Thornten continuaba de pie con el brazo todavía levantado. La aguja temblaba en su mano. Pudo sentir el blando cuerpo de la monja que cayó contra él al mismo tiempo que intentaba mantener el equilibrio. Thornten caía y gritaba por Sullivan mientras Zoe Purcell se mantenía de pie temblando al lado de Folsom en la cabecera de la camilla.
La mano de la monja continuaba aferrando la muñeca de Thornten. Juntos se cayeron al suelo; el guardia encima de ellos. Sullivan saltó desde la puerta de los barrotes y se inclinó sobre la maraña de personas, echando mano del brazo estirado con la aguja de Thornten.
Las otras monjas formaban un frente contra los hombres que vigilaban a Jasmin y Anna, y empujaban hacia adelante. Anna había dado un salto detrás de ellos, abriéndose camino entre todos hasta la camilla, tirando de Mattias hacia arriba hasta levantarle.
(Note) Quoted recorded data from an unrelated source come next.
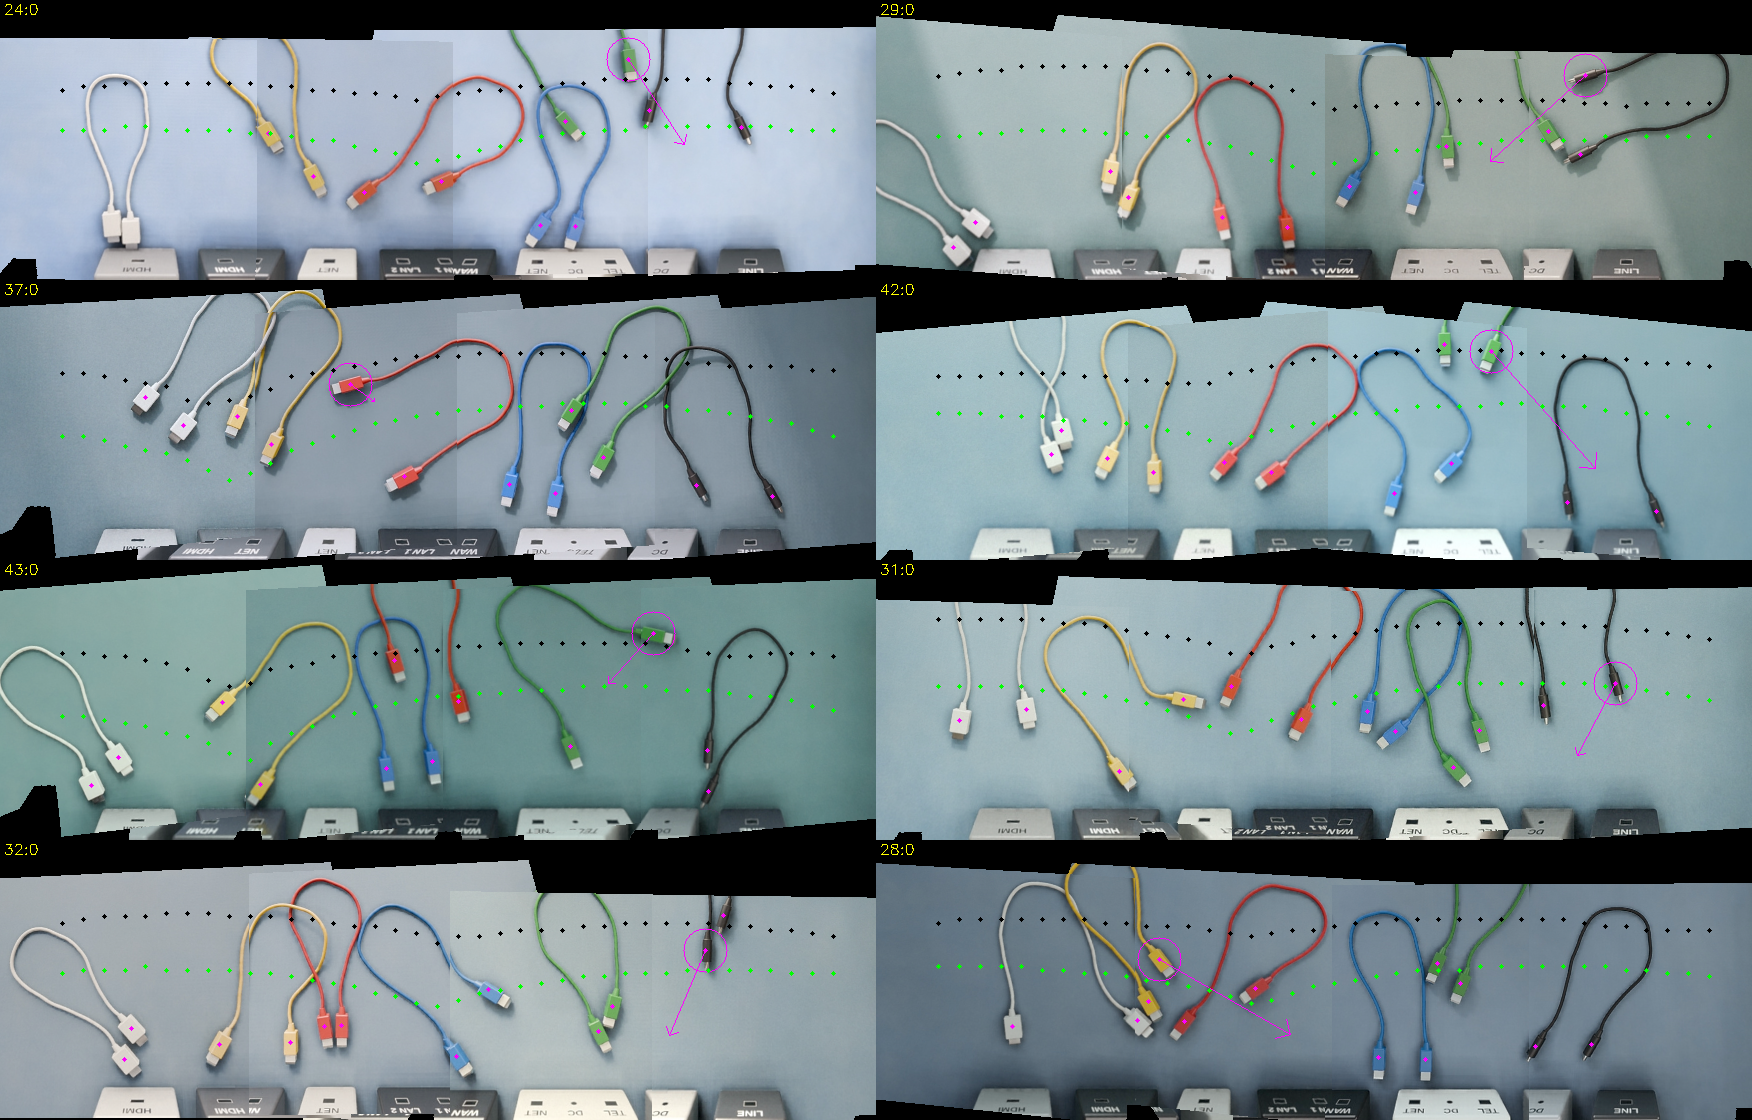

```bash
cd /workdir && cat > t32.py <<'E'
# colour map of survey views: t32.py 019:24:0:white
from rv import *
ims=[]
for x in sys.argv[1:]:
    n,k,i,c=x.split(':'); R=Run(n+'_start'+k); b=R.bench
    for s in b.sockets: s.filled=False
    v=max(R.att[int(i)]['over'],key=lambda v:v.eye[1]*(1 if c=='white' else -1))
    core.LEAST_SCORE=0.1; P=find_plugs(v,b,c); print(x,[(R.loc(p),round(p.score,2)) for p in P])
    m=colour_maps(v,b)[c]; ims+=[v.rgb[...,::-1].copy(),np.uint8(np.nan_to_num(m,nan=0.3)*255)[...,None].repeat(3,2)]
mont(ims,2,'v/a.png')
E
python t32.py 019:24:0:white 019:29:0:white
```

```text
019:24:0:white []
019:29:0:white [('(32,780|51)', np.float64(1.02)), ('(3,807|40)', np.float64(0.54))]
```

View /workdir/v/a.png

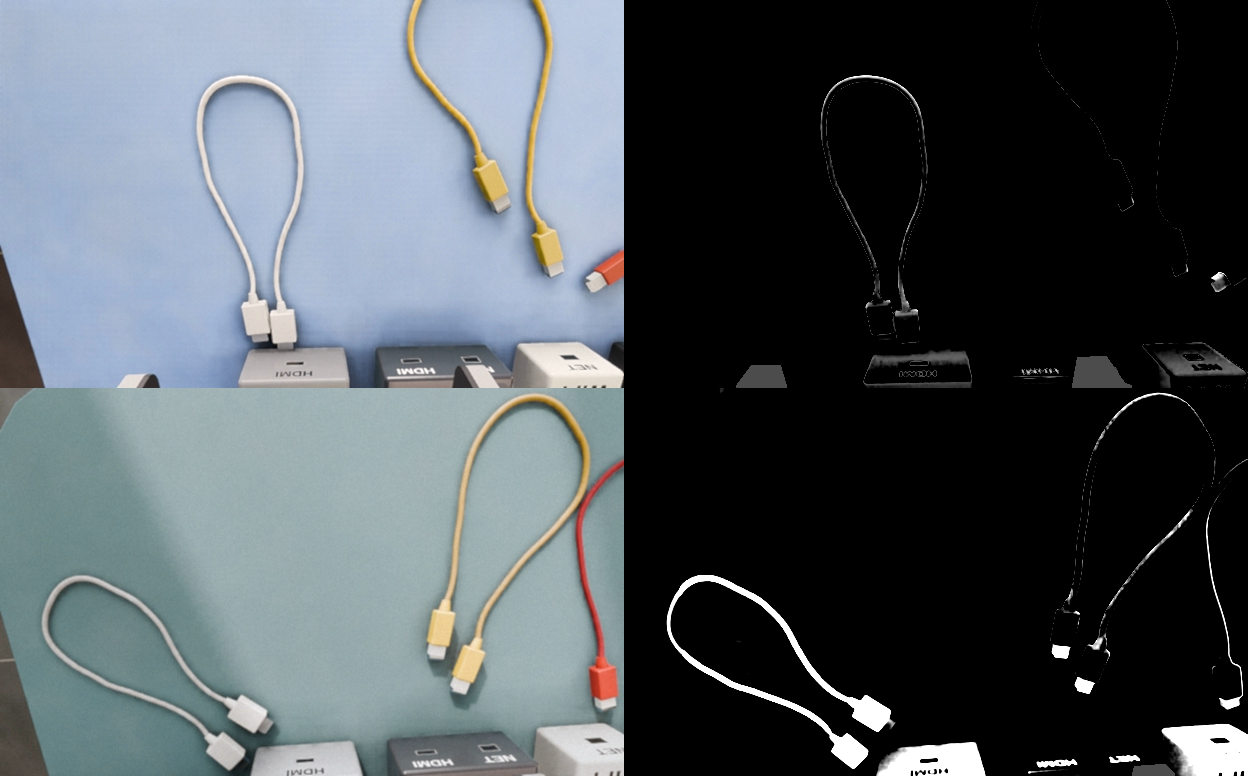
Chris saltó hacia Sullivan y le golpeó con la empuñadura del arma en la cabeza. El jefe de seguridad se desmoronó hacia un lado y cayó al suelo al lado de Thornten.
Anna giró para huir con Mattias en brazos. Pero Zoe Purcell sacudió su embelesamiento y la agarró de su cabellera. Anna arqueaba la cabeza ampliamente hacia atrás mientras sus manos estiraban el enjuto cuerpo del niño hacia adelante como si fuera una bandeja.
El cuerpo de Mattias se deslizó finalmente a los brazos de Chris, y Anna cayó impulsada hacia atrás por el brutal agarre de Purcell. En ese mismo momento, Chris rodó de un lado para otro y saltó hacia la puerta de los barrotes, apresurándose para adentrarse en la otra parte de la capilla.
Miró por encima del hombro; sus miradas buscaban a Jasmin.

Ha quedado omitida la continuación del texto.